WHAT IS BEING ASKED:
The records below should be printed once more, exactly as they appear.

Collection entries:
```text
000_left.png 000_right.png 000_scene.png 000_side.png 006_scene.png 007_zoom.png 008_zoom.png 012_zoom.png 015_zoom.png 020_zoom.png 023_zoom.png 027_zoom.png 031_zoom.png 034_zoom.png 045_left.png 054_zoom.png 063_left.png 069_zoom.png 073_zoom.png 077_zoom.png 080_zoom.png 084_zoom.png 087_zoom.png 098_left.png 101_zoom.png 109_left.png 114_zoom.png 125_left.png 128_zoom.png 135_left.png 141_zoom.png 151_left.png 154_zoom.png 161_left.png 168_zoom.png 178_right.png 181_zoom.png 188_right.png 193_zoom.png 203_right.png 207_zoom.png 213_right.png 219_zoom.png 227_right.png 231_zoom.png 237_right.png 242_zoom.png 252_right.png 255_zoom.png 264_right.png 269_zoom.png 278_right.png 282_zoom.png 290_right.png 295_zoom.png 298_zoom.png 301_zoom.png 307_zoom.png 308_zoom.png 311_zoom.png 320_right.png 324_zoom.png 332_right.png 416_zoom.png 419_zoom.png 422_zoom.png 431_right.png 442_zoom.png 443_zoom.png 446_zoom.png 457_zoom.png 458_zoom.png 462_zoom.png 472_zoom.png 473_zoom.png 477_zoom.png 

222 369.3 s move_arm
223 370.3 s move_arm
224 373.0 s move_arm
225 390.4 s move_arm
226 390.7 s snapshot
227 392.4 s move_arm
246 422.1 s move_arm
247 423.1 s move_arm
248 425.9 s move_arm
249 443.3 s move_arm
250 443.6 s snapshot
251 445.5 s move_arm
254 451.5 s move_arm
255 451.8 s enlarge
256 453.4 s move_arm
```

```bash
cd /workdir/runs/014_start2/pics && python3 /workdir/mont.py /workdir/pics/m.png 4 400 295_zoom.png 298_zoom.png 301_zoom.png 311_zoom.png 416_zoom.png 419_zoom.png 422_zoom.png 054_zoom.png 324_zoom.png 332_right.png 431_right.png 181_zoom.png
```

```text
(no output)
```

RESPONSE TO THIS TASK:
```text
000_left.png 000_right.png 000_scene.png 000_side.png 006_scene.png 007_zoom.png 008_zoom.png 012_zoom.png 015_zoom.png 020_zoom.png 023_zoom.png 027_zoom.png 031_zoom.png 034_zoom.png 045_left.png 054_zoom.png 063_left.png 069_zoom.png 073_zoom.png 077_zoom.png 080_zoom.png 084_zoom.png 087_zoom.png 098_left.png 101_zoom.png 109_left.png 114_zoom.png 125_left.png 128_zoom.png 135_left.png 141_zoom.png 151_left.png 154_zoom.png 161_left.png 168_zoom.png 178_right.png 181_zoom.png 188_right.png 193_zoom.png 203_right.png 207_zoom.png 213_right.png 219_zoom.png 227_right.png 231_zoom.png 237_right.png 242_zoom.png 252_right.png 255_zoom.png 264_right.png 269_zoom.png 278_right.png 282_zoom.png 290_right.png 295_zoom.png 298_zoom.png 301_zoom.png 307_zoom.png 308_zoom.png 311_zoom.png 320_right.png 324_zoom.png 332_right.png 416_zoom.png 419_zoom.png 422_zoom.png 431_right.png 442_zoom.png 443_zoom.png 446_zoom.png 457_zoom.png 458_zoom.png 462_zoom.png 472_zoom.png 473_zoom.png 477_zoom.png 

222 369.3 s move_arm
223 370.3 s move_arm
224 373.0 s move_arm
225 390.4 s move_arm
226 390.7 s snapshot
227 392.4 s move_arm
246 422.1 s move_arm
247 423.1 s move_arm
248 425.9 s move_arm
249 443.3 s move_arm
250 443.6 s snapshot
251 445.5 s move_arm
254 451.5 s move_arm
255 451.8 s enlarge
256 453.4 s move_arm
```

```bash
cd /workdir/runs/014_start2/pics && python3 /workdir/mont.py /workdir/pics/m.png 4 400 295_zoom.png 298_zoom.png 301_zoom.png 311_zoom.png 416_zoom.png 419_zoom.png 422_zoom.png 054_zoom.png 324_zoom.png 332_right.png 431_right.png 181_zoom.png
```

```text
(no output)
```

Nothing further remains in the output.